1 Corbet Court, Gracechurch Street, London EC3V 0AT. Tel: 020 7220 9195.
www.bangaloreexpress.co.uk
Opened just a month ago, the unfortunately-named Bangalore Express in its hidden location belies its fab quality. This mid-priced, 80s-decor Indian restaurant is a real find if you can find it, but no one seems to have located it quite yet. Right in the heart of the City near the Bank of England, it is apparently swarming at lunchtimes with business people but has yet to pull in the evening crowds which may be tricky given its hidey-hole.
Although it sounds like a high-street takeaway, it’s a massive, subterranean restaurant with 200 covers both upstairs and down. It already has a sister site in Waterloo but we think this is a bit posher and what they call funky with its walls in scarlet, black and grey geometric shapes. Oh, and they own the Painted Heron in Chelsea. Head chef Yogesh Datta worked for the Raj and Sheraton hotel groups in India too and his ability to cater for a wide range of tastes shows. There is a very eclectic range of Indian food covering all the bases and a few extra – thalis, tandoori, dosa, bread and rice, tapas – are all offered in a fresh and modern take on old classics.
So there is Indian fish and chilli chips, calzone pizza folded Indian-style with paneer cheese topping, and Caribbean curried goat with rice and sweet potatoes (done Indian-spiced, I am told). It’s all very user-friendly and there’s even a flow chart on the place mat-come menu that helps you choose your big plate of curry and rice with sauce and sides for £9.50.
We began to order. The wild soft-shell crabs fired in sesame and chilli cobra beer batter sounded great and were very eatable, good crab meat and huge piles of sesame. But we agreed that the breadcrumb batter was too heavy-handed for such a delicate taste within – perhaps tempura batter could have worked better? Chilli paneer cheese on yoghurt cake with red onions was inspired and original, a little beehive of flavours – spicy paneer and peppers beautifully offset by the coolness of the yoghurt pancake. Chicken drumsticks marinated in fenugreek were fine though we’d have liked to see more of the tandoor’s char seeing as these were listed under the tandoori menu. Oh Lord, the deluxe dish of fresh crab meat, stir fried with red chillies and curry leaves with cool yoghurt rice was just gorgeous and very authentic. This was highly-spiced crab meat whose flavours had combined successfully in the crab shell – a real delicacy.

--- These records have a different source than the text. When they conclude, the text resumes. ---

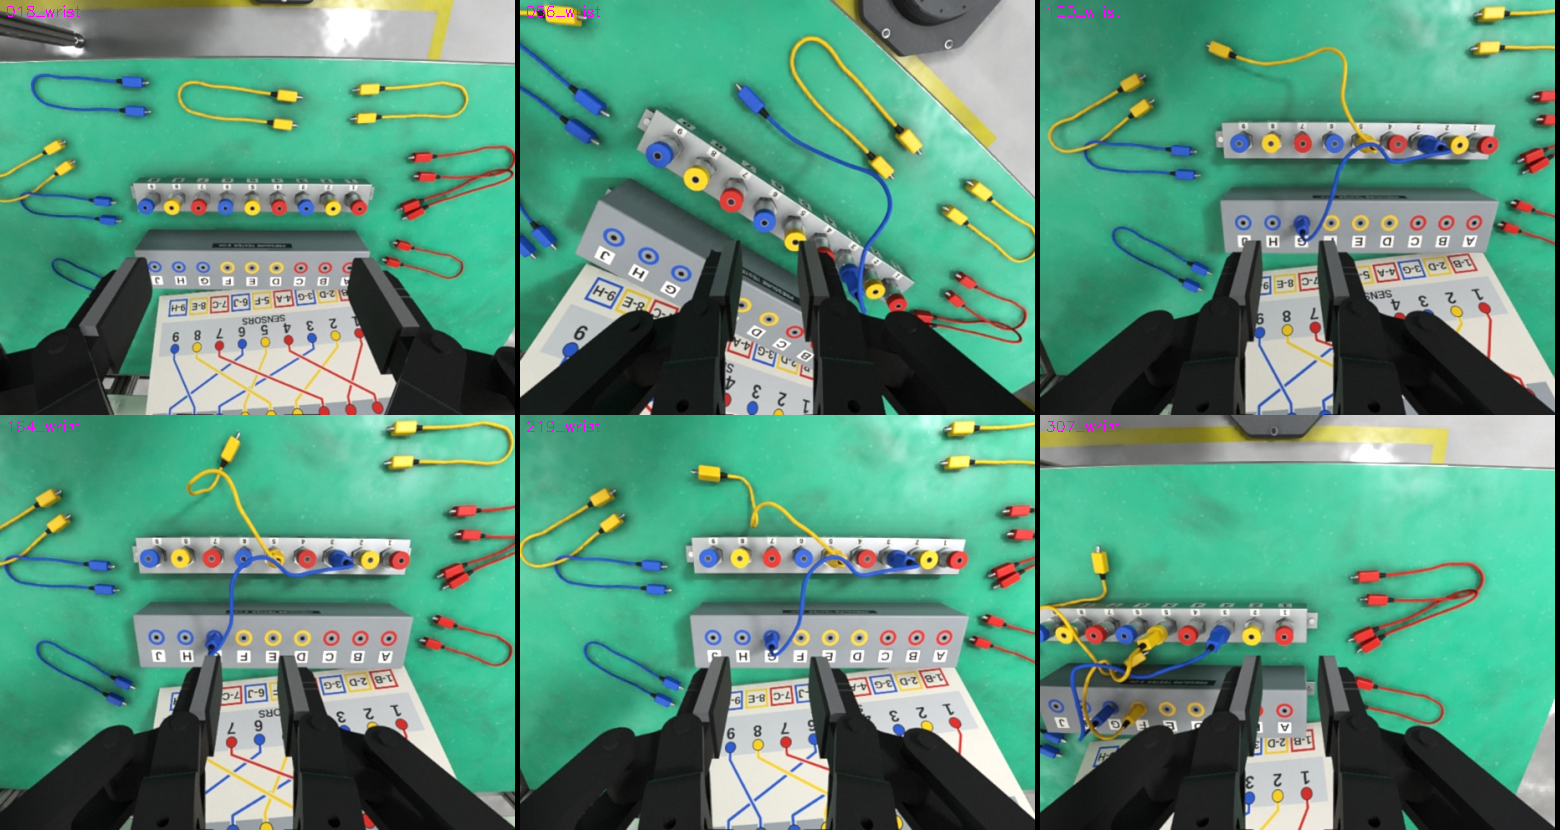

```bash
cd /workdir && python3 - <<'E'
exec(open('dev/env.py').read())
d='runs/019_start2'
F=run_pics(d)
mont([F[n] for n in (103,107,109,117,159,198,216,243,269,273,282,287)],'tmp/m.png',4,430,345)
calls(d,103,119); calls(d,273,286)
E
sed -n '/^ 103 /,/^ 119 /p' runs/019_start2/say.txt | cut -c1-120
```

A restaurant’s biriyani prowess is, to my mind, a good barometer of their general skill level. And this lamb biriyani, with strong spicing and exellent raitha accompaniment, didn’t disappoint. I was most excited to try this funny sounding South African bunny chow of curried lamb, peas and sweetcorn in a bread shell – apparently what South African Indians eat regularly. It was certainly big, as are most of their dishes, and very filling though personally I’m not sure about soaking lamb curry into hollowed-out sandwich bread. But it worked, the bread scarily absorbent of a lamb sauce more stew than curry. Not everything worked though. We had a side dish of stir-fried okra and potatoes, lovely okra, snipped small and fried with mustard and cumin but hello, what’s this? Chips? Cheeky! You can’t put chips into this dish, no matter how fusion! Perhaps snuck out from the chilli fish and chips combo, these fugitive spuds were heavy and soggy and strangers here. And the pistachio kulfi looked like two green Xmas trees, gaily tinselled in jade and pink syrup – a shame as these slurpy gels smothered the subtle taste of the kulfi – which I’m sure was good, underneath.
It’s a great place this, if empty. They do have an impressive selection of wines and cocktails, priced both for the occasional drinker and the City quaffer. The staff seemed genuinely lovely and excited to be there – not just because the waitresses were necessarily after something. I hope Bangalore Express does well because it deserves it. People just need to find it first.